The Problem of China eBook

This eBook from the Gutenberg Project consists of approximately 252 pages of information about The Problem of China.

The Problem of China eBook

This eBook from the Gutenberg Project consists of approximately 252 pages of information about The Problem of China.

But, it will be said, you have been comparing Western practice with Chinese theory; if you had compared Western theory with Chinese practice, the balance would have come out quite differently.  There is, of course, a great deal of truth in this.  Possession, which is one of the three things that Lao-Tze wishes us to forego, is certainly dear to the heart of the average Chinaman.  As a race, they are tenacious of money—­not perhaps more so than the French, but certainly more than the English or the Americans.  Their politics are corrupt, and their powerful men make money in disgraceful ways.  All this it is impossible to deny.

Nevertheless, as regards the other two evils, self-assertion and domination, I notice a definite superiority to ourselves in Chinese practice.  There is much less desire than among the white races to tyrannize over other people.  The weakness of China internationally is quite as much due to this virtue as to the vices of corruption and so on which are usually assigned as the sole reason.  If any nation in the world could ever be “too proud to fight,” that nation would be China.  The natural Chinese attitude is one of tolerance and friendliness, showing courtesy and expecting it in return.  If the Chinese chose, they could be the most powerful nation in the world.  But they only desire freedom, not domination.  It is not improbable that other nations may compel them to fight for their freedom, and if so, they may lose their virtues and acquire a taste for empire.  But at present, though they have been an imperial race for 2,000 years, their love of empire is extraordinarily slight.

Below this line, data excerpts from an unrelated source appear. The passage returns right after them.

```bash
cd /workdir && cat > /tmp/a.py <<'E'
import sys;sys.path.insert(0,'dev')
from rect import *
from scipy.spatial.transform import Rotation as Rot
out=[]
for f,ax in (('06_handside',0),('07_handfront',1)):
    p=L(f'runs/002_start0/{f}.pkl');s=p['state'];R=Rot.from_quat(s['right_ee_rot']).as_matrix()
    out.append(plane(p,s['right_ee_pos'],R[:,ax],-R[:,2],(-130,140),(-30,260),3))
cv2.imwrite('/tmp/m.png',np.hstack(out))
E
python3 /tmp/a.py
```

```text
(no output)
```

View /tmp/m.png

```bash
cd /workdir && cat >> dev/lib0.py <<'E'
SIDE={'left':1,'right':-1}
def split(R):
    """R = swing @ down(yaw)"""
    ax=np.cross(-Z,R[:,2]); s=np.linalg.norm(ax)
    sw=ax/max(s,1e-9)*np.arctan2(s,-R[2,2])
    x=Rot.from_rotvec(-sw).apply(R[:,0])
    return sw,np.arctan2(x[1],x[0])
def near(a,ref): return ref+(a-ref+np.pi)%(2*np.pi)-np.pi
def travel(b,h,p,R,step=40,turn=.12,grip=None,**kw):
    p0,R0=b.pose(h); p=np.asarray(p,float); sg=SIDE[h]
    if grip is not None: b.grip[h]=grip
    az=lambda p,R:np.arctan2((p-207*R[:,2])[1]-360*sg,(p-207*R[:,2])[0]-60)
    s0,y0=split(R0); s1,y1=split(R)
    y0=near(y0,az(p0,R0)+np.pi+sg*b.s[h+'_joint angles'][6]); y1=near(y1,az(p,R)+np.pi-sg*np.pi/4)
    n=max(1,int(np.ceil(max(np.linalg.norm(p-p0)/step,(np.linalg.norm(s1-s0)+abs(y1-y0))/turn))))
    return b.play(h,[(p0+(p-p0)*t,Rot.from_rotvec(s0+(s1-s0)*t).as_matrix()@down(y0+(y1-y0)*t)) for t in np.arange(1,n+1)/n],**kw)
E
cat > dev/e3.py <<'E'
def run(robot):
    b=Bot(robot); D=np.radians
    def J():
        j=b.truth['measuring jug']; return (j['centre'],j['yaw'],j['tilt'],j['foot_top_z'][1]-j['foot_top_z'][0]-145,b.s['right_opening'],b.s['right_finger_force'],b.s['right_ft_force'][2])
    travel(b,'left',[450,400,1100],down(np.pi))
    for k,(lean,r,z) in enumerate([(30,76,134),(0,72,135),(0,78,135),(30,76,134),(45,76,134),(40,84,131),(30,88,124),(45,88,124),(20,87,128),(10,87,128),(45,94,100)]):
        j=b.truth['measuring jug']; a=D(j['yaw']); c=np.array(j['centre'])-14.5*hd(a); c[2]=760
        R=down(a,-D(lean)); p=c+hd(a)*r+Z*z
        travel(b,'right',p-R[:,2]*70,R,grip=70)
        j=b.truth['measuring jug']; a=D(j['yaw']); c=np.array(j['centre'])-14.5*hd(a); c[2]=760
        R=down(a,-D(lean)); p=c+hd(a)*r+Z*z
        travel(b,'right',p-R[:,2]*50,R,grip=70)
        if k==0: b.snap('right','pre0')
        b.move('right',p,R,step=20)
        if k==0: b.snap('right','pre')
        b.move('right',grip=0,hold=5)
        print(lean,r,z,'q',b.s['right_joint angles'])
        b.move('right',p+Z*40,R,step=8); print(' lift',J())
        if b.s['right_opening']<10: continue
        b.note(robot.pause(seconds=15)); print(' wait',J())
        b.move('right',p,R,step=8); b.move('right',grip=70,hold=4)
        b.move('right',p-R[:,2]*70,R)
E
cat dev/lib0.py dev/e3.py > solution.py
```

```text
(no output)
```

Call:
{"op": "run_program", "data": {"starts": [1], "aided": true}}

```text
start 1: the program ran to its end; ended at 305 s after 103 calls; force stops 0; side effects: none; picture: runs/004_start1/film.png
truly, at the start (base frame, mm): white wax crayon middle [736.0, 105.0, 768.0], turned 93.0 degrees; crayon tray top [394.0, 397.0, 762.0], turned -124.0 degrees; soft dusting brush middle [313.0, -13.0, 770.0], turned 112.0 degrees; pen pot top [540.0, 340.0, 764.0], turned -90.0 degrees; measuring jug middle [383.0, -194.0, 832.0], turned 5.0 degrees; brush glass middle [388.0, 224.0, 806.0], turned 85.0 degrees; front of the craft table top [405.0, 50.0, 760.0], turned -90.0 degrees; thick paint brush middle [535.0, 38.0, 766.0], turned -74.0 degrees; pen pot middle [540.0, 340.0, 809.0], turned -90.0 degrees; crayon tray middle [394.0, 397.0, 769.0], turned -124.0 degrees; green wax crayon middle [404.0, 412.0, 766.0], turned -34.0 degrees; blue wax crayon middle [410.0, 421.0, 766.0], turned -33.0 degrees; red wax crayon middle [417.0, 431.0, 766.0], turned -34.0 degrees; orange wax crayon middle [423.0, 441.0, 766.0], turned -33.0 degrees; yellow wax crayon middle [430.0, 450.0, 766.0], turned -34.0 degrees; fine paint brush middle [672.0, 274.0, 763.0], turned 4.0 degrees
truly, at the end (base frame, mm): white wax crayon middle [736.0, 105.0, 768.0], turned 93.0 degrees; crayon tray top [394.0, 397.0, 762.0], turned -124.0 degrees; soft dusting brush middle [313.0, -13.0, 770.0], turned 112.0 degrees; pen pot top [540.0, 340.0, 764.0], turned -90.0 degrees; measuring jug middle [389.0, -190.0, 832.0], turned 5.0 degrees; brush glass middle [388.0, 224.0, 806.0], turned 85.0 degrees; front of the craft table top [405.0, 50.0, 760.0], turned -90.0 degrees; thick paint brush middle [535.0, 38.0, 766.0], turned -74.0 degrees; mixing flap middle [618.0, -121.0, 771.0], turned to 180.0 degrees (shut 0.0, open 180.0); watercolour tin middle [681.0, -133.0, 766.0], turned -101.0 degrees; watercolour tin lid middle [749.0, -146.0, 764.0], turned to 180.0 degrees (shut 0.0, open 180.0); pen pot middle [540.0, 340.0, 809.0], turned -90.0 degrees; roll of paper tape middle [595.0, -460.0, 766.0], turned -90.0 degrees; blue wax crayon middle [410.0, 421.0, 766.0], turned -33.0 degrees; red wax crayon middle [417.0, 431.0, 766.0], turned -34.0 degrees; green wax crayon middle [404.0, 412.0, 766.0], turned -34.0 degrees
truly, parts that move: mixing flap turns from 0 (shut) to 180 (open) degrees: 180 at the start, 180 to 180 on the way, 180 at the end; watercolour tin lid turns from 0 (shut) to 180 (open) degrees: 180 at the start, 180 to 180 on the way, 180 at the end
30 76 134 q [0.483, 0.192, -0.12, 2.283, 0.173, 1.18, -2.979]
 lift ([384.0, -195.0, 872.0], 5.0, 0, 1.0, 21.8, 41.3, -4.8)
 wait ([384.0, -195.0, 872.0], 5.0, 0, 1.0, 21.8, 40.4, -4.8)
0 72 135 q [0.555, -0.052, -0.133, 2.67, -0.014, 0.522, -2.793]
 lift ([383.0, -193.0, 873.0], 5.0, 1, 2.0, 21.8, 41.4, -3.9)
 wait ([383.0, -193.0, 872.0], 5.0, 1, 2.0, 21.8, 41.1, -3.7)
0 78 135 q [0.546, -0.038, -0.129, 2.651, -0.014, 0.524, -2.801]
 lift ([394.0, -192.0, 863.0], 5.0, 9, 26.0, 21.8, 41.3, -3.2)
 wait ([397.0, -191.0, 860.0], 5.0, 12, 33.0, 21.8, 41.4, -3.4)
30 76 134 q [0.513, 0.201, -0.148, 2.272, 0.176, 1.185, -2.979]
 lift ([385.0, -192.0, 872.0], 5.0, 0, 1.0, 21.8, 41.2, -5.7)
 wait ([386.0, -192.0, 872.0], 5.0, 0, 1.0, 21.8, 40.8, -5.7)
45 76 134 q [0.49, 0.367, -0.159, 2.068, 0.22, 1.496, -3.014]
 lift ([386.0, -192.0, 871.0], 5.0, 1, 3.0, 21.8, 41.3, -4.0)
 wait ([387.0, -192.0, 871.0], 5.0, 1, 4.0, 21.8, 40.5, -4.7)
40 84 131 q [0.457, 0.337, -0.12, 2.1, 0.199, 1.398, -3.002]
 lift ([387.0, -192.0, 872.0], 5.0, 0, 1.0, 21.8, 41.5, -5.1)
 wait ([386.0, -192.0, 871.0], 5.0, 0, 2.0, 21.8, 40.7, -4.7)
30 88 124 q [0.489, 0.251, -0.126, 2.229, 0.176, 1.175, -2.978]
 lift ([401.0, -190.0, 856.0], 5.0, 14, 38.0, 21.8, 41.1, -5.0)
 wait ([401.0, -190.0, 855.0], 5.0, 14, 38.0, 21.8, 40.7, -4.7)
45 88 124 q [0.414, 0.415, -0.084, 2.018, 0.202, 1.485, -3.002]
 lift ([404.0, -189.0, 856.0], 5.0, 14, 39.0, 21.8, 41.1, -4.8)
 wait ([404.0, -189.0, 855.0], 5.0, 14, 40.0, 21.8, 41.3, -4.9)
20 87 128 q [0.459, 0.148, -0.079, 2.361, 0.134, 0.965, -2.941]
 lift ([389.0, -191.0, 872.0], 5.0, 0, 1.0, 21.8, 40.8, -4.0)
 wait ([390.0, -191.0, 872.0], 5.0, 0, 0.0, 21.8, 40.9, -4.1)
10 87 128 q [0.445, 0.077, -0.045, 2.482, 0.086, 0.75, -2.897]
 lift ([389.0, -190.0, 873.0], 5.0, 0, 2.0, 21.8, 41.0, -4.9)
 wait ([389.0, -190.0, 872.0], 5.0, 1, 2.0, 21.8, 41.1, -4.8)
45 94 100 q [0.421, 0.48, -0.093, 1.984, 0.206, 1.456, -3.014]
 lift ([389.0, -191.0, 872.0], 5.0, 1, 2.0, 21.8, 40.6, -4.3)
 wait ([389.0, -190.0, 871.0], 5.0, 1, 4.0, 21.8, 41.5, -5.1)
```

Although there have been many wars in China, the natural outlook of the Chinese is very pacifistic.  I do not know of any other country where a poet would have chosen, as Po-Chui did in one of the poems translated by Mr. Waley, called by him The Old Man with the Broken Arm, to make a hero of a recruit who maimed himself to escape military service.  Their pacifism is rooted in their contemplative outlook, and in the fact that they do not desire to change whatever they see.  They take a pleasure—­as their pictures show—­in observing characteristic manifestations of different kinds of life, and they have no wish to reduce everything to a preconceived pattern.  They have not the ideal of progress which dominates the Western nations, and affords a rationalization of our active impulses.  Progress is, of course, a very modern ideal even with us; it is part of what we owe to science and industrialism.  The cultivated conservative Chinese of the present day talk exactly as their earliest sages write.  If one points out to them that this shows how little progress there has been, they will say:  “Why seek progress when you already enjoy what is excellent?” At first, this point of view seems to a European unduly indolent; but gradually doubts as to one’s own wisdom grow up, and one begins to think that much of what we call progress is only restless change, bringing us no nearer to any desirable goal.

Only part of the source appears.